Earle Birney: Poems

Writing

Fiction

Birney's World War II experiences inspired the creation of the title character of his comic military novel, Turvey (1949), a saga of one hapless soldier's struggle to get to 'the sharp end' of the fighting in the Netherlands and Germany during 1944–45. The character of Turvey is a fascinating melange of country boy innocent, common sense utilitarian and town fool, and seems to have been fashioned as a foil to the eccentrically pseudo-sophisticated Canadian military life as illustrated in the novel. The book has been described as "uproariously ribald",[3] winning the Stephen Leacock Medal for Humour. Turvey was a hit in Canada, selling 30,000 copies.[4]

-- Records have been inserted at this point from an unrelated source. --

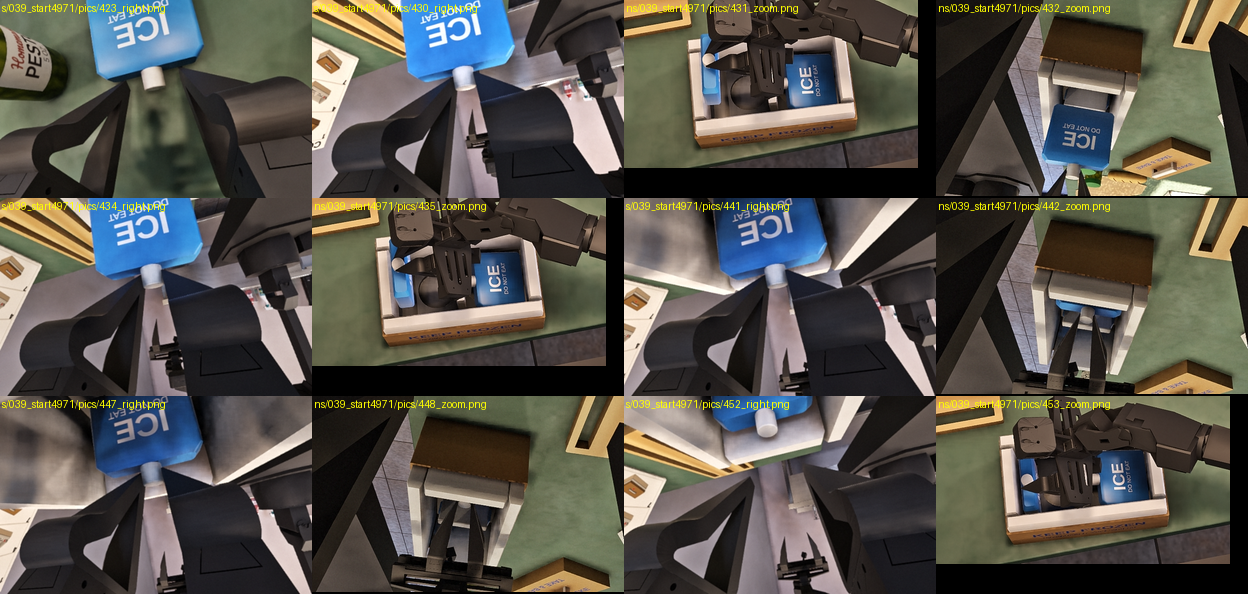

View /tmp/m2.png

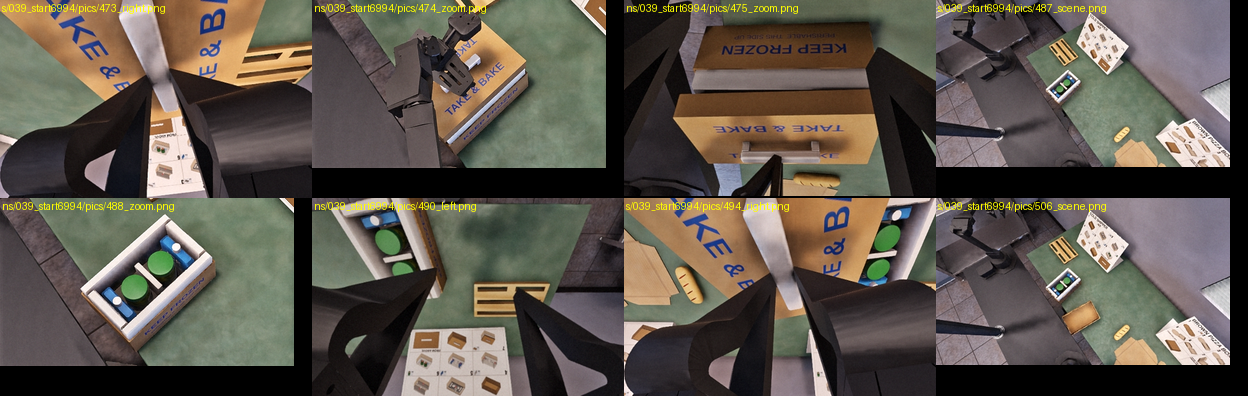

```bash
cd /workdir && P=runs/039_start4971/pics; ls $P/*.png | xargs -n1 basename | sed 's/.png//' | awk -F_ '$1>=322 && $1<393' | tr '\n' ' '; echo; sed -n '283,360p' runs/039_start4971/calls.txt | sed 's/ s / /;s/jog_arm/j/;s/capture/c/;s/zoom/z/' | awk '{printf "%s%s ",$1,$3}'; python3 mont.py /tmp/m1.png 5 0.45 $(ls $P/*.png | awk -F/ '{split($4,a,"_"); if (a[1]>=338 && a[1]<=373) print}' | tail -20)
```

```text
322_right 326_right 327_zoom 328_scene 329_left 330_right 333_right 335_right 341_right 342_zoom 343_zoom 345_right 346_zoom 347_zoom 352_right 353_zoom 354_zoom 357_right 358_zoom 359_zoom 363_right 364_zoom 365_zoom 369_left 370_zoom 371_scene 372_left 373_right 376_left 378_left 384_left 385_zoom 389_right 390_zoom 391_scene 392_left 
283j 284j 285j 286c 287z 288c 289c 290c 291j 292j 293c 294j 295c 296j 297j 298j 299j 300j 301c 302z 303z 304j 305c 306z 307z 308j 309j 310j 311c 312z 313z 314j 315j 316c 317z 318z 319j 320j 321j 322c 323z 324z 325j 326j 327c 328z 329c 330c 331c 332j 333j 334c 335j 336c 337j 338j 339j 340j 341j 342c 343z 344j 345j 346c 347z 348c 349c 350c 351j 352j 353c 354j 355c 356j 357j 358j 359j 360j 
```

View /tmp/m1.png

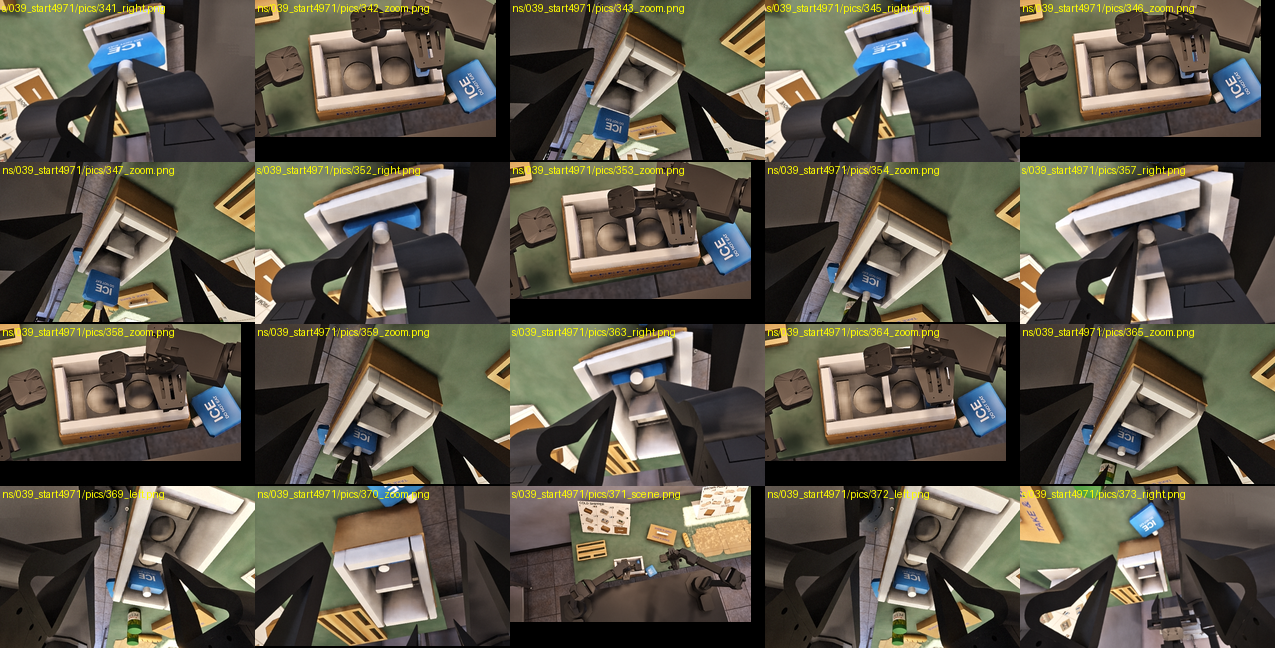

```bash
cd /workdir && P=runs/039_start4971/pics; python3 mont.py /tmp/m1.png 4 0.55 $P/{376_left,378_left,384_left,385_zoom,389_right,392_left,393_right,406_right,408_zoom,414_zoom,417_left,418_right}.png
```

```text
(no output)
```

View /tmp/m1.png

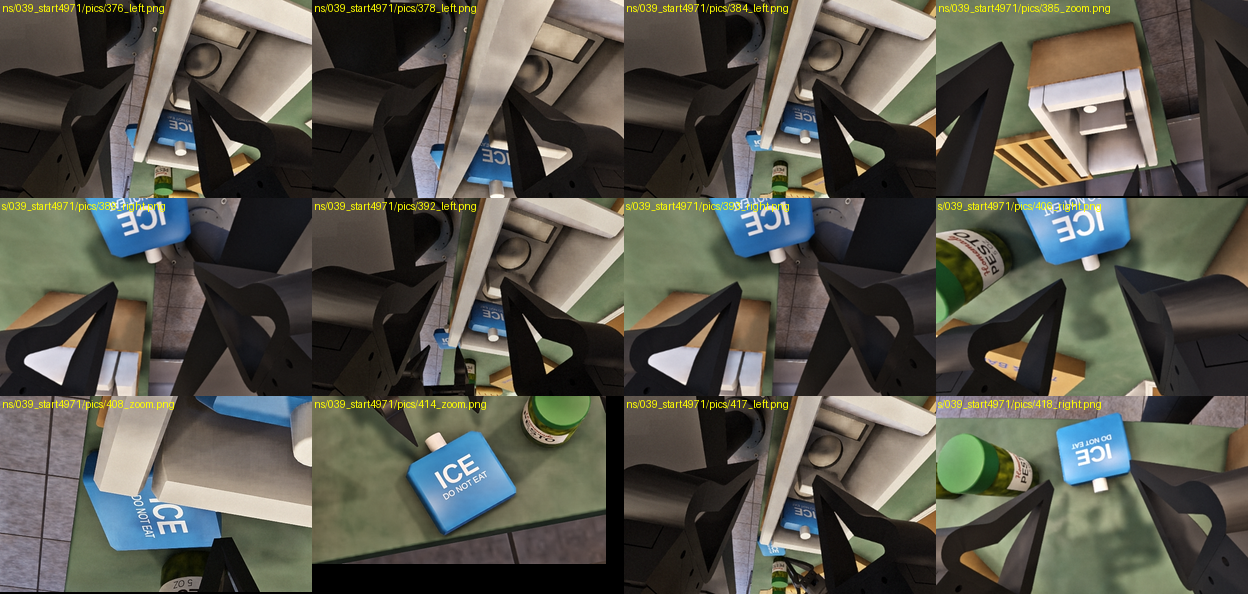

Birney published his second novel, Down the Long Table, a Marxist novel about the Great Depression, in 1955. It did not match the first novel's success.[4]

Poetry

Beginning with David and Other Poems (1942), was published during his tenure at the University of Toronto. Birney's poetry consistently explored the resources of language with passionate and playful curiosity. That first volume won Birney a Governor General's Award in 1942.[2] The title work, "a poem about euthanasia, became quite a controversial poem, frequently anthologized and taught in Canadian literature courses."[5] "A generation of Canadian schoolchildren and university students has grown up knowing the story," Al Purdy wrote in 1974. "At one time or another in the last 25 years, "David" has been required reading for high schools and universities in every Canadian province."[4]

His second book of poetry, Now Is Time, won Birney a second Governor General's Award in 1945.

By the time of Birney's Trial of a City and other Verse in 1952, literary critic Northrop Frye was calling him one of "Canada's two leading poets" (the other being E. J. Pratt).[6]

The Royal Society of Canada awarded Birney its Lorne Pierce Medal for literature in 1953.[2]

In the mid-1960s Birney collaborated with electronic composer Terry Rusling on CBC Radio. A poem was performed combined with electronic music and afterwards they discussed their respective work and experimental approaches.

Birney's typography became increasingly more experimental during the 1960s, and in his 1966 Selected Poems he revised many of his older poems, dropping punctuation and sentence structure. He explained his reasoning in the preface to that book:

Our intricate system of speckles between words evolved comparatively recently and merely to ensure that prose became beautifully unambiguous – Instant Communication. For a while the poets went along with this, even though what they were shooting at was the art of indefinitely delayed communication – Indefinite Ambiguity. Belatedly but willingly influenced by contemporary trends, I've come to surround my pauses with space rather than with typographical spatter, and to take advantage of the new printing processes to free my work occasionally from the tyranny of one-direction linotype.[7]

In 1970 Birney was made an Officer of the Order of Canada.

In 1974, Birney was still being called "one of the two best poets in Canada," this time by Al Purdy (the other being Irving Layton).[4]

In 1982 Birney recorded Nexus & Earle Birney, a triple-album collaboration with avant-garde percussion group Nexus.

The Canadian Encyclopedia sums up: "In long poems and lyrics, sight poems, sound poems and found poems, whether on the page or in his collection of recorded poems with the percussion ensemble NEXUS (1982), Birney demonstrated his deep commitment to making language have meaning in every possible and eloquent way."[2]